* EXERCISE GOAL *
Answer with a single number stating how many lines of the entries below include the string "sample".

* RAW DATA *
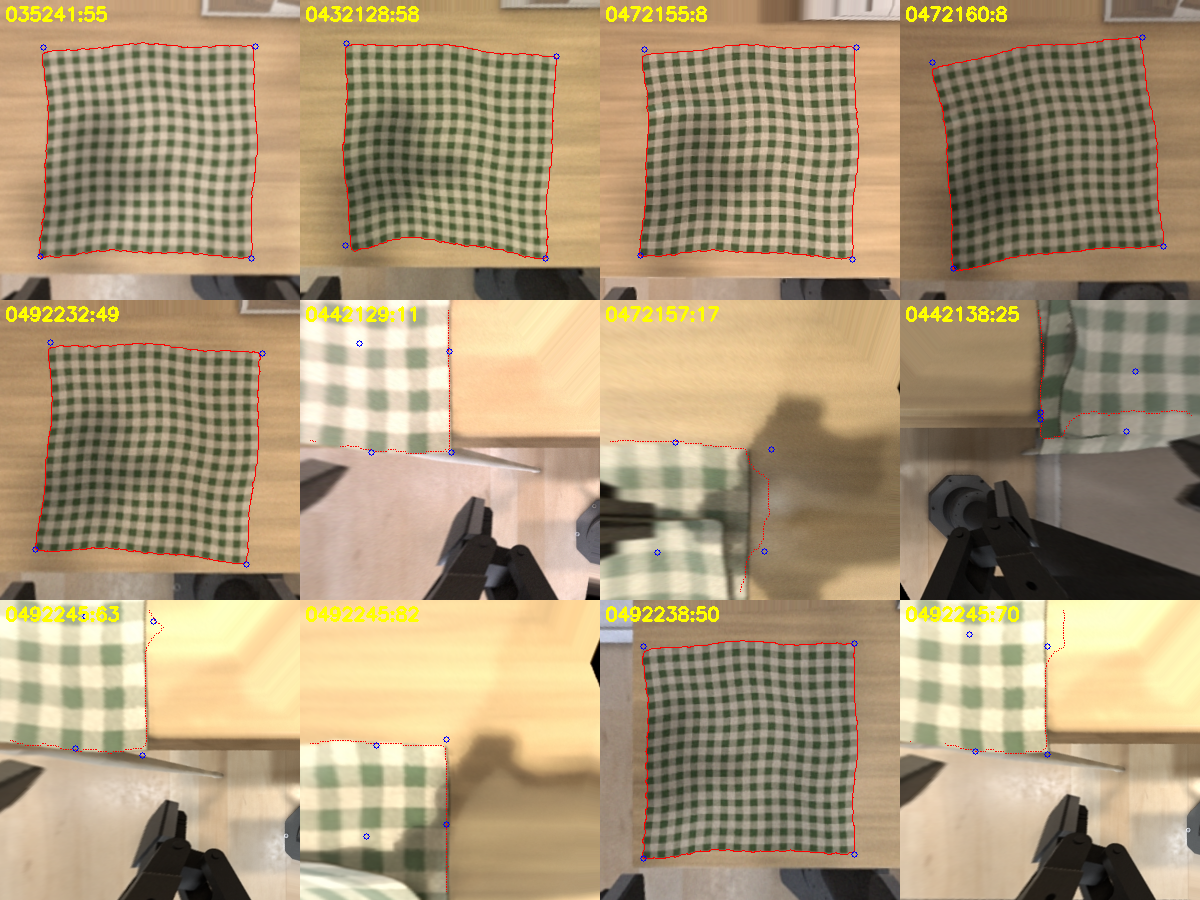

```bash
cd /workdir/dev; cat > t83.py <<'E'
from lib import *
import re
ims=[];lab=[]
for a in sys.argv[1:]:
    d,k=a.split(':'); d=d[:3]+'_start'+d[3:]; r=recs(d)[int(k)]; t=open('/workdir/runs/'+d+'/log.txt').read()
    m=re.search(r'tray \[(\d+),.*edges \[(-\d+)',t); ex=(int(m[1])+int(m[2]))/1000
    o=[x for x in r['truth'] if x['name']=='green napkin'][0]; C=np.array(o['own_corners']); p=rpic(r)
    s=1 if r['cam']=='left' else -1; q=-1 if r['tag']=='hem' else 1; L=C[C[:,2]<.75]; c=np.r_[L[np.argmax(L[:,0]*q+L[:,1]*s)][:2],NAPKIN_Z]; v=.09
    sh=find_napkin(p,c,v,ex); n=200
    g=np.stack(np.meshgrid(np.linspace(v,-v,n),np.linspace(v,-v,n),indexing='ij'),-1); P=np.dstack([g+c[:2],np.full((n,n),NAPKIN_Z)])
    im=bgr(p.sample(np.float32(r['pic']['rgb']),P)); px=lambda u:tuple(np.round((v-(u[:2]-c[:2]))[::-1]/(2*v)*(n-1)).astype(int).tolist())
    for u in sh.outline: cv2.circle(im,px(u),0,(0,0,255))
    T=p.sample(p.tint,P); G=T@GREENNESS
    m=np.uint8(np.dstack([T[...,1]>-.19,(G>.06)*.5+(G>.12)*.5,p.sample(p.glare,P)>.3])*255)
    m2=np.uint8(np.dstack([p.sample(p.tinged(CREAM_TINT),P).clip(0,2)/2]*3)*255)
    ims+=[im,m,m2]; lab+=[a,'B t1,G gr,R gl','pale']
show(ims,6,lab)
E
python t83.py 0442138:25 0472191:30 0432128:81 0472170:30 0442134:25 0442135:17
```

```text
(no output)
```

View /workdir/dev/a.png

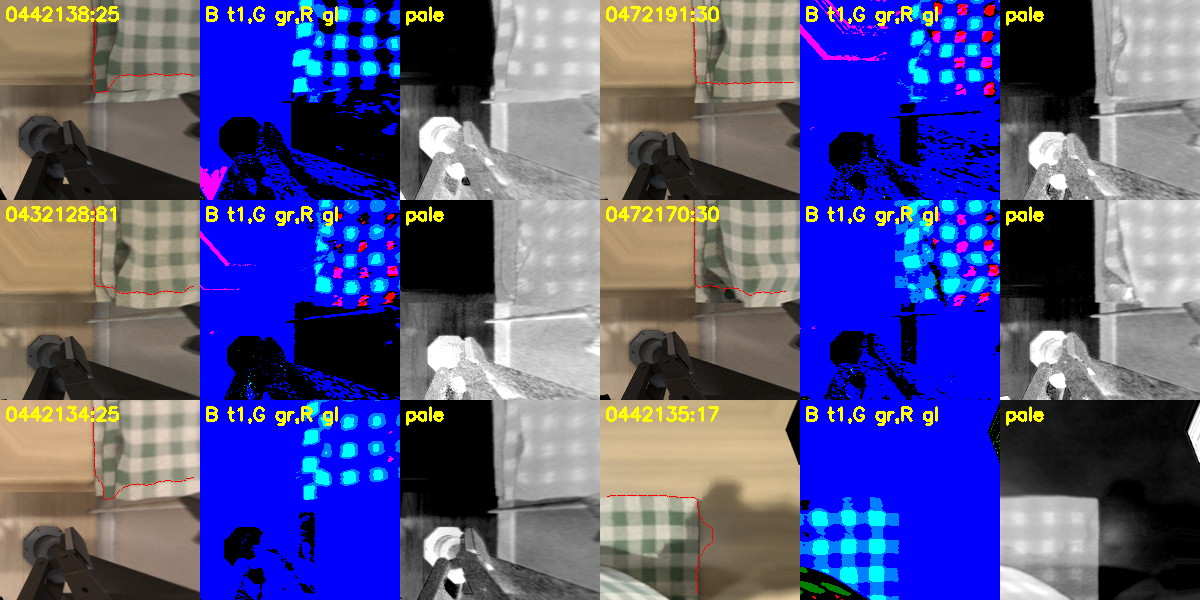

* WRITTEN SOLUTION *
4